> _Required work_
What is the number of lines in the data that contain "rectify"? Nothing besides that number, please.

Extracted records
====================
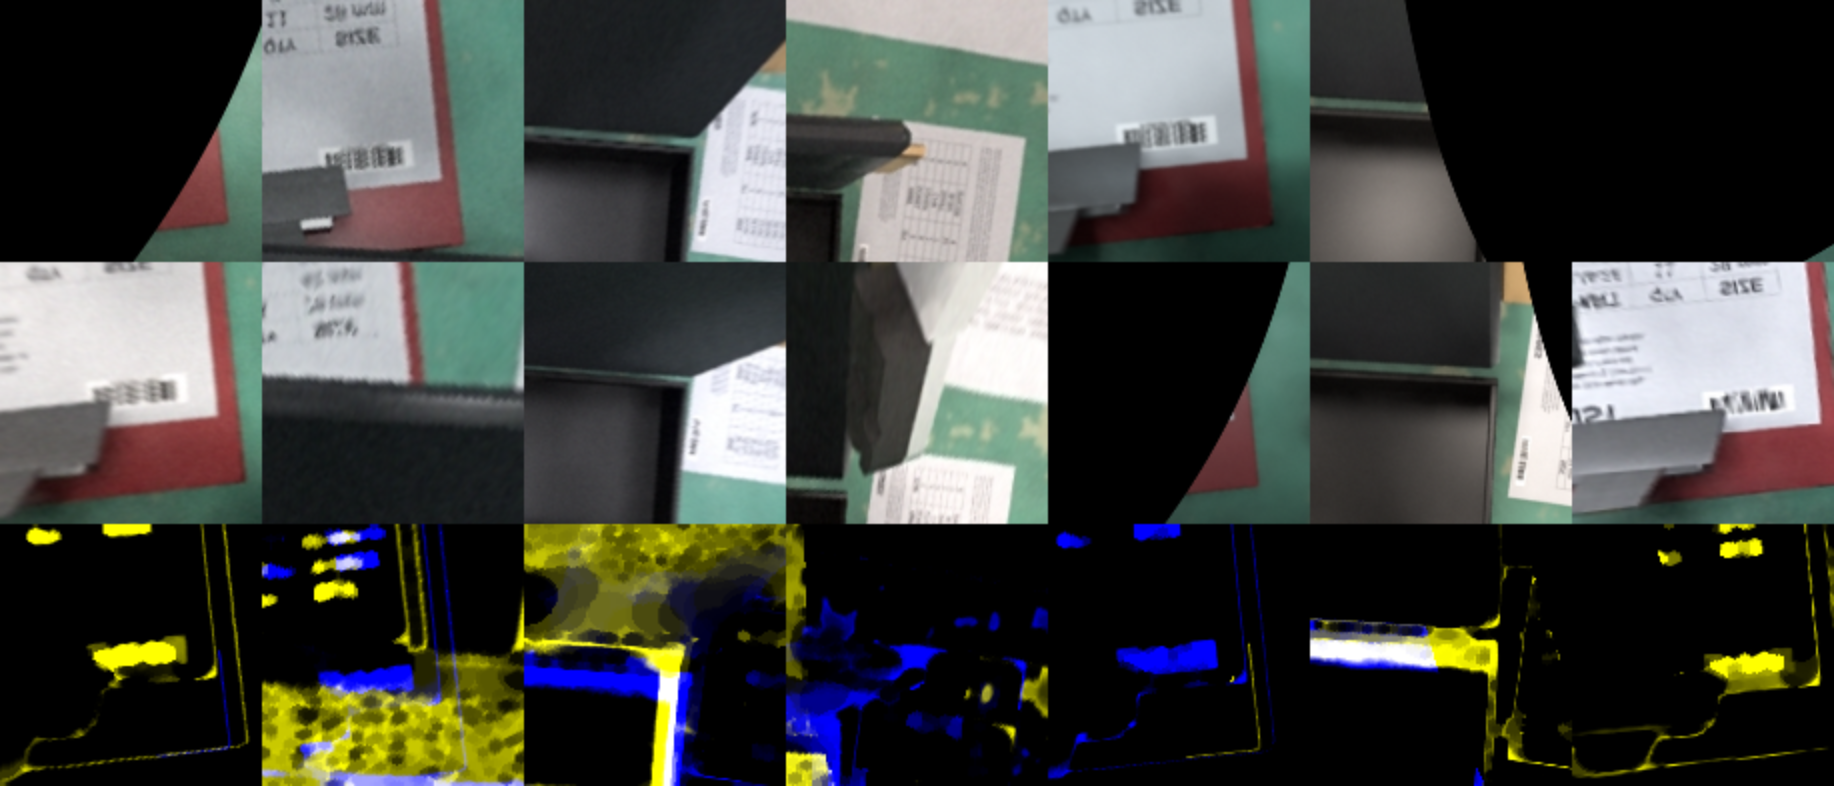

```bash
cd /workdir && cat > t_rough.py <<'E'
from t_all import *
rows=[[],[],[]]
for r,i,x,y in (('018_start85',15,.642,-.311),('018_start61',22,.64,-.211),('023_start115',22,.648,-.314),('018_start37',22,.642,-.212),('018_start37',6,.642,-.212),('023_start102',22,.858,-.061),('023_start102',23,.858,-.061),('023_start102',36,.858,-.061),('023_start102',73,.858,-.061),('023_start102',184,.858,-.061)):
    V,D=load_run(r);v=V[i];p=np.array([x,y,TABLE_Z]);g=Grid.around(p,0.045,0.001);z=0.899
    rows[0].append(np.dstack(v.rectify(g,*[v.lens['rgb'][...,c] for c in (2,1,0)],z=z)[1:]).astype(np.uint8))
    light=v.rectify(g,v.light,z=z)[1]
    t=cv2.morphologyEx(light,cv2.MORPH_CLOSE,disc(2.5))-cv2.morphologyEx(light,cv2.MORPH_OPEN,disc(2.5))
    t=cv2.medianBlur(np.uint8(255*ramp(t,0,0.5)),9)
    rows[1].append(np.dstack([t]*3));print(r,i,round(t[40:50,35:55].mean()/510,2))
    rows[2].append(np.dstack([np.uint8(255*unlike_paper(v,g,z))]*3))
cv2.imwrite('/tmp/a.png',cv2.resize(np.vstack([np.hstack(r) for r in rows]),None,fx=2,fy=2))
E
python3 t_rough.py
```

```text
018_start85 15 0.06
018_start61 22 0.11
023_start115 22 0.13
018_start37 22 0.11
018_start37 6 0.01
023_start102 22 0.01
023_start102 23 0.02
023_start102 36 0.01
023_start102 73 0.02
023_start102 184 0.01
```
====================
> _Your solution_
2